Thursday, January 28, 2010

Sorok Island-- One of the Few Colonies Left

A newly assigned Korean priest, commenting on his experiences on Sorok Island with patients having Hansen's disease(non-infectious), was surprised by many things he saw on the island. Every day, about an hour before Mass starts, they come for prayers and the recitation of the rosary. Their bodies and faces are disfigured but their voices are better than one usually hears in the average congregation. And the man at the organ has not only Hansen's disease, he is blind. But he has the whole of the hymn book memorized and plays from memory.

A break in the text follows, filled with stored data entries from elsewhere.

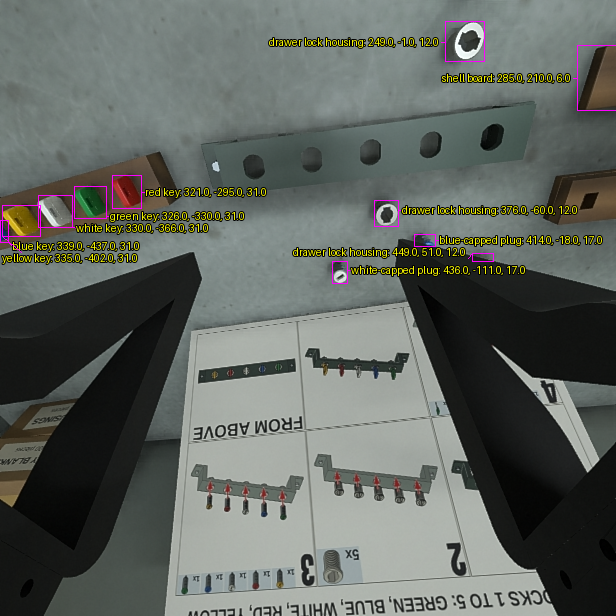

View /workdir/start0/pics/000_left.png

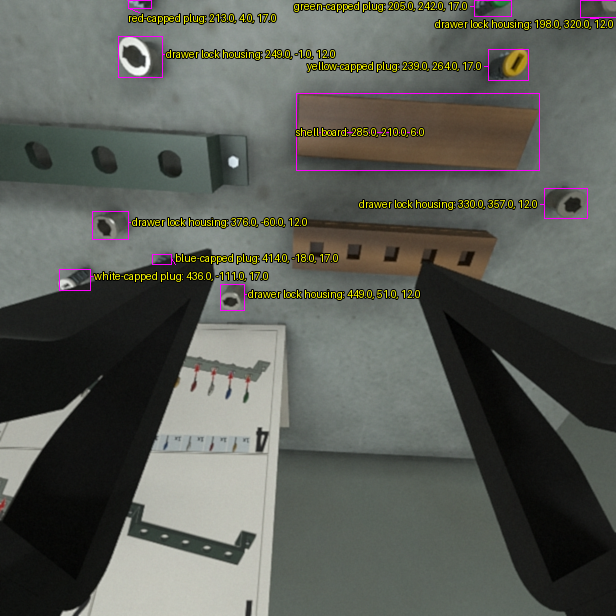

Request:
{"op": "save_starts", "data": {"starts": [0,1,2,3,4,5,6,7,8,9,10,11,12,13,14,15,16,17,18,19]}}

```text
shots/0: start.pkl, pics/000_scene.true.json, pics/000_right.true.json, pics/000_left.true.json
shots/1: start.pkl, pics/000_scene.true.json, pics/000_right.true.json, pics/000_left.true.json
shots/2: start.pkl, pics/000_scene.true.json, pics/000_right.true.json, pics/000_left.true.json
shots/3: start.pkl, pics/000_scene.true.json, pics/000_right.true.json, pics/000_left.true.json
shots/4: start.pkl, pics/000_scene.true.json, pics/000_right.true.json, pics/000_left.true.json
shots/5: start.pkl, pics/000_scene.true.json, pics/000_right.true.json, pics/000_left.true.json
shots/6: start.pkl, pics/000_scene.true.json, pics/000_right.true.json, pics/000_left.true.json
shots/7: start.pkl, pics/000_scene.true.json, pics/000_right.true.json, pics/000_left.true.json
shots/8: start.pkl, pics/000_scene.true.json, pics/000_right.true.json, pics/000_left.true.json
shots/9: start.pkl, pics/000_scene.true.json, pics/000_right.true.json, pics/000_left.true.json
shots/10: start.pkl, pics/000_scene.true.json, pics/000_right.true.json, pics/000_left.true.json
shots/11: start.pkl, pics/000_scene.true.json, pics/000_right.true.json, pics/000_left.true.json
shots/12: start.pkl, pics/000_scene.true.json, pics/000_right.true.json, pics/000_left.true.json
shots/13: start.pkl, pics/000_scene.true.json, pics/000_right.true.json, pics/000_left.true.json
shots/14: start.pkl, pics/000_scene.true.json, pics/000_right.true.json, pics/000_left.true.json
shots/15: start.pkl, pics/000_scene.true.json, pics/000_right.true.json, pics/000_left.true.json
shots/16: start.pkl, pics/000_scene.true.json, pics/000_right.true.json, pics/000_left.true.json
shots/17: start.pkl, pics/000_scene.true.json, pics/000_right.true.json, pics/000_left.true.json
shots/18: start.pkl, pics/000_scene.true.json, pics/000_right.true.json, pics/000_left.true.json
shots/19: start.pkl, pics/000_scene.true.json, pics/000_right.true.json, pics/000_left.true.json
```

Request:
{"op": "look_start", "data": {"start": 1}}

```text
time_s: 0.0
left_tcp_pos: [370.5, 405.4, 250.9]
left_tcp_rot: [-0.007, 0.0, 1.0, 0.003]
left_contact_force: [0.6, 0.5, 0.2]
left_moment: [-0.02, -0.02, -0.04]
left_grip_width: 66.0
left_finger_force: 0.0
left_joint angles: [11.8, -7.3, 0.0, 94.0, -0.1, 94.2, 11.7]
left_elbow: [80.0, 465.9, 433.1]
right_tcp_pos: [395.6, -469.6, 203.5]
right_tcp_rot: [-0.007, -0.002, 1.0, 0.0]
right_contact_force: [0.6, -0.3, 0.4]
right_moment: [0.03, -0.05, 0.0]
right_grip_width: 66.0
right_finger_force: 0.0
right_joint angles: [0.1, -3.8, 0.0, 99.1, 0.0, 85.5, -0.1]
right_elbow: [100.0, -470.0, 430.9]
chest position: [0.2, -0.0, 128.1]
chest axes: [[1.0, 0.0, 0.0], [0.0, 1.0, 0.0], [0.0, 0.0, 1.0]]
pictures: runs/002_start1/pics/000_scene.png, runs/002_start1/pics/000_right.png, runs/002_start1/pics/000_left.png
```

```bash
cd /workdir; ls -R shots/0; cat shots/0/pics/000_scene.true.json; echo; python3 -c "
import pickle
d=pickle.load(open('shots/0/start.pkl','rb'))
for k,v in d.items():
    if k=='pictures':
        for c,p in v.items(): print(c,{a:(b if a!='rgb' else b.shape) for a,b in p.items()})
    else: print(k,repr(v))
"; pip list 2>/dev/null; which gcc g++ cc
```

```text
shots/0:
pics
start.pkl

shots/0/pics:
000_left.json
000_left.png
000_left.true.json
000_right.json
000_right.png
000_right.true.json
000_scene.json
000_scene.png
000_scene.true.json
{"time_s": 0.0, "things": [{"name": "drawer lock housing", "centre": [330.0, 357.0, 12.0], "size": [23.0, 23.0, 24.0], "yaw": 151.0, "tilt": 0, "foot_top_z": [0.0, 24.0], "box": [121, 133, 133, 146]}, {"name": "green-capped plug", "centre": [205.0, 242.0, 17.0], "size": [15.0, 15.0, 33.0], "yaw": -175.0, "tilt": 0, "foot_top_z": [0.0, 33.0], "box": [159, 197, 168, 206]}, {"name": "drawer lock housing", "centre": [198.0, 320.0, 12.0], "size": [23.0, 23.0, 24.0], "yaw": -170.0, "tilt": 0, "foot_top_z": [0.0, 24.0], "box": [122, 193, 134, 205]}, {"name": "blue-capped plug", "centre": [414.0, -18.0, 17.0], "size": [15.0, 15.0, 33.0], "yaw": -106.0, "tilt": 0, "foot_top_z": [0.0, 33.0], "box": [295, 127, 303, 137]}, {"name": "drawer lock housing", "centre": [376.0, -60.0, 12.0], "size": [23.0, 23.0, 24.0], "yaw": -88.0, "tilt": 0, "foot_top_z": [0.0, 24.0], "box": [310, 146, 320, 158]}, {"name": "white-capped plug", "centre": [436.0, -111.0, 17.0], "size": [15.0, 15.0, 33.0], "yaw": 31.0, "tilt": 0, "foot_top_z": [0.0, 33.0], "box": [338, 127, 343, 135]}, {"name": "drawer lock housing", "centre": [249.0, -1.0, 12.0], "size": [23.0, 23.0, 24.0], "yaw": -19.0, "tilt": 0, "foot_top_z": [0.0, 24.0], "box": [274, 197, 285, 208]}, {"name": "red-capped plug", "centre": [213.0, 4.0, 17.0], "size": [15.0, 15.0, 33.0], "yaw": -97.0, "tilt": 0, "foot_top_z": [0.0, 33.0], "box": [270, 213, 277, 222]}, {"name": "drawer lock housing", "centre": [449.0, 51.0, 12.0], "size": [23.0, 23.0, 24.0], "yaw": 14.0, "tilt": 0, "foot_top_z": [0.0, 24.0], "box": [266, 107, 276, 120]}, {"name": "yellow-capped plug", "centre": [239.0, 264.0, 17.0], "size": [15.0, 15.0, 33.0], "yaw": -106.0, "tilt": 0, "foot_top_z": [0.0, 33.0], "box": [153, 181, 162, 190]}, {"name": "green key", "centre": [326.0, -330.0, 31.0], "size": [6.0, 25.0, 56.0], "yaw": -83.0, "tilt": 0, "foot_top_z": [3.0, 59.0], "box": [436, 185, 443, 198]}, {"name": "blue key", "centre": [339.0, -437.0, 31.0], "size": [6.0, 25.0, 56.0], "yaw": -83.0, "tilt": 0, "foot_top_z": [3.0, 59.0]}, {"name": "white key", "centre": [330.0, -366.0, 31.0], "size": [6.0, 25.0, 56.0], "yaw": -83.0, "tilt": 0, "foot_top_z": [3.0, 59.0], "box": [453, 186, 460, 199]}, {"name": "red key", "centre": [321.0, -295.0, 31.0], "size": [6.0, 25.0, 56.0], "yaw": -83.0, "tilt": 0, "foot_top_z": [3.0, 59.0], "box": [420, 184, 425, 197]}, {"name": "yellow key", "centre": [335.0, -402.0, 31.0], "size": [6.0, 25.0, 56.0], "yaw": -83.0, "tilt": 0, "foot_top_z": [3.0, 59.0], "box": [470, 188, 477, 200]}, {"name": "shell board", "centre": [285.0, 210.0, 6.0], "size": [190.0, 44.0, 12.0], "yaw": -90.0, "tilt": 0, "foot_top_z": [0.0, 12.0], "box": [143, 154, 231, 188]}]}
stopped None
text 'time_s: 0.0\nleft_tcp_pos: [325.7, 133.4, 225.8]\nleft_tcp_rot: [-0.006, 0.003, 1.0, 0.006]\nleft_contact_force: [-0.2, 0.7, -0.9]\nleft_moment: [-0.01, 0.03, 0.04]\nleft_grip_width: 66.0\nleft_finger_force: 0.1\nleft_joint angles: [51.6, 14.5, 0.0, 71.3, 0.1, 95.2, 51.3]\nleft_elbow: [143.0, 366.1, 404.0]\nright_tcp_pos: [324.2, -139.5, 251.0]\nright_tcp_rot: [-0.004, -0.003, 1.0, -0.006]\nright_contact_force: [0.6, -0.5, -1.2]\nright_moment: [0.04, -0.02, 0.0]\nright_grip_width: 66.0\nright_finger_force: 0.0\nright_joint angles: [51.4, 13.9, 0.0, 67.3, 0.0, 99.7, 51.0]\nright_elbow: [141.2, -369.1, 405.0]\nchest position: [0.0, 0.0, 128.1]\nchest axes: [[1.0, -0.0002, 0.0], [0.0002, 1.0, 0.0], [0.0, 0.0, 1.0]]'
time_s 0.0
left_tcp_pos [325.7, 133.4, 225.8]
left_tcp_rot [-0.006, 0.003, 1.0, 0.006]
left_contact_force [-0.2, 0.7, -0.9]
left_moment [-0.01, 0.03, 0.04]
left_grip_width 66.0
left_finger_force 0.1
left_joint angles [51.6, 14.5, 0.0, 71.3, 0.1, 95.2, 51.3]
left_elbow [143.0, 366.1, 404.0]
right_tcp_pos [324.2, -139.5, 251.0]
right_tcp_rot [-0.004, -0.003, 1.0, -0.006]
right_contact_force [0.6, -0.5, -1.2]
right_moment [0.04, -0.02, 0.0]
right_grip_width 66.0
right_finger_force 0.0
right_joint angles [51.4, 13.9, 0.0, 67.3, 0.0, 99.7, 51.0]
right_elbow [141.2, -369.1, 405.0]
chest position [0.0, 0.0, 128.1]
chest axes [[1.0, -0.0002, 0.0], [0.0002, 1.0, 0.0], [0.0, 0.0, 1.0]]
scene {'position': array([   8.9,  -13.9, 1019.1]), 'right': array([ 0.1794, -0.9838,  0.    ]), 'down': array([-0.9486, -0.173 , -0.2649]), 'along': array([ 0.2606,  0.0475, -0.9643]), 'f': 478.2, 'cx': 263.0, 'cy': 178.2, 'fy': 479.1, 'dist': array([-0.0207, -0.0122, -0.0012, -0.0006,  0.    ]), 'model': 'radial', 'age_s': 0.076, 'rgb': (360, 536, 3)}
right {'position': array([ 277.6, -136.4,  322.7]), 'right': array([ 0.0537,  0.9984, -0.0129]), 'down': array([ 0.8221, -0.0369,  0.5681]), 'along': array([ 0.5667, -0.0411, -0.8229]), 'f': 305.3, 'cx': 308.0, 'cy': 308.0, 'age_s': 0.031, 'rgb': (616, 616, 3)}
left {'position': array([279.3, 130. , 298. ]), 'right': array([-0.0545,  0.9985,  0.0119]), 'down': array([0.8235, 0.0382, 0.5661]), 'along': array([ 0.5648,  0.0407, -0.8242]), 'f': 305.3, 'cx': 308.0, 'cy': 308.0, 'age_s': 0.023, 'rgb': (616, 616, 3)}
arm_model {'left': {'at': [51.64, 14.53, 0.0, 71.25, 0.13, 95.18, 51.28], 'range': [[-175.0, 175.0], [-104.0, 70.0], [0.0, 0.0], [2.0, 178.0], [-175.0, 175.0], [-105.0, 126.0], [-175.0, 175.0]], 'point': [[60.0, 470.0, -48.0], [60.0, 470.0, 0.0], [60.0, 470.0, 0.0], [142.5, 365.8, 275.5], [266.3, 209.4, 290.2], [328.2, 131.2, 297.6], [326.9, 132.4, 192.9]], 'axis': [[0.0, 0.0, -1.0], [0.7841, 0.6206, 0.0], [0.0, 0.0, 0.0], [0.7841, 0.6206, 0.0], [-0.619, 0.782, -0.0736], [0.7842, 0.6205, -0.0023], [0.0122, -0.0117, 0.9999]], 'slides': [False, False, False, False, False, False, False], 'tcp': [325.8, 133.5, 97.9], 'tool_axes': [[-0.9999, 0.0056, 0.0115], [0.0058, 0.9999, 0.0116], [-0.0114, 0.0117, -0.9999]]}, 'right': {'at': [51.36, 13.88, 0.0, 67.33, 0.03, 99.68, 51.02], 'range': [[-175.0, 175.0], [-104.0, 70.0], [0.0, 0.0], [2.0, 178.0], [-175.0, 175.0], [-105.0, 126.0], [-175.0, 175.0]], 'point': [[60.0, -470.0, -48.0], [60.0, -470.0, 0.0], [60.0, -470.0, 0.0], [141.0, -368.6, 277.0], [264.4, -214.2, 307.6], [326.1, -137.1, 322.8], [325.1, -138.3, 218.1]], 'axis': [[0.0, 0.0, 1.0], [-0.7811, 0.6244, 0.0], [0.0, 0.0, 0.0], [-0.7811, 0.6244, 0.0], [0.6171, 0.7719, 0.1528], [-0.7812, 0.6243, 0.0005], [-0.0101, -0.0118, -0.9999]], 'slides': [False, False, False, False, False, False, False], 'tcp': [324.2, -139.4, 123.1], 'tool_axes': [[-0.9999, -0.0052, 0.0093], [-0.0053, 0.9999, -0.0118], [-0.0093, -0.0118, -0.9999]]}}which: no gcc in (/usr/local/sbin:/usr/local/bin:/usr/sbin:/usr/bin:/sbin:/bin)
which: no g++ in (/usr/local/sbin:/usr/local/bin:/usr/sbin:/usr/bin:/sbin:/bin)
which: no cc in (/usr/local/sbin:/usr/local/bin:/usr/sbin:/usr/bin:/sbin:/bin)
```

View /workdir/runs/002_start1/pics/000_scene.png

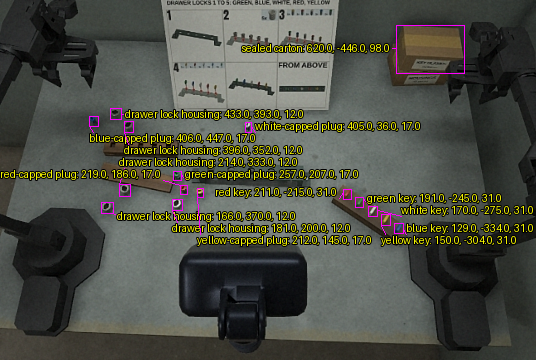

The priest remembered when he was in the States taking care of a Korean Parish; he attended a Mass that really moved him. A woman sitting with a seeing-eye dog beside her got up, at the time of the reading of the Epistle, to go to the lectern. Being the lector, she was accompanied by one of the ushers. She read from the Scriptures using a braille book and returned to her seat with her dog leading the way. It was another moving experience for the priest who admitted to many others, preparing him for his life on Sorok Island.

He recounted one of those experiences in some detail. From his rectory he could see the tides coming in and out so decided to take up fishing. He bought some cheap bait and on his way to the water's edge met one of the Catholics, Anthony, who if seen walking the streets would have been taken for a vagabond. He invited the man to go with him for some fishing, which was very good that day. Happy with their catch and being in high spirits, they went to eat and very much enjoyed the meal. All in all, a very satisfying day for both of them.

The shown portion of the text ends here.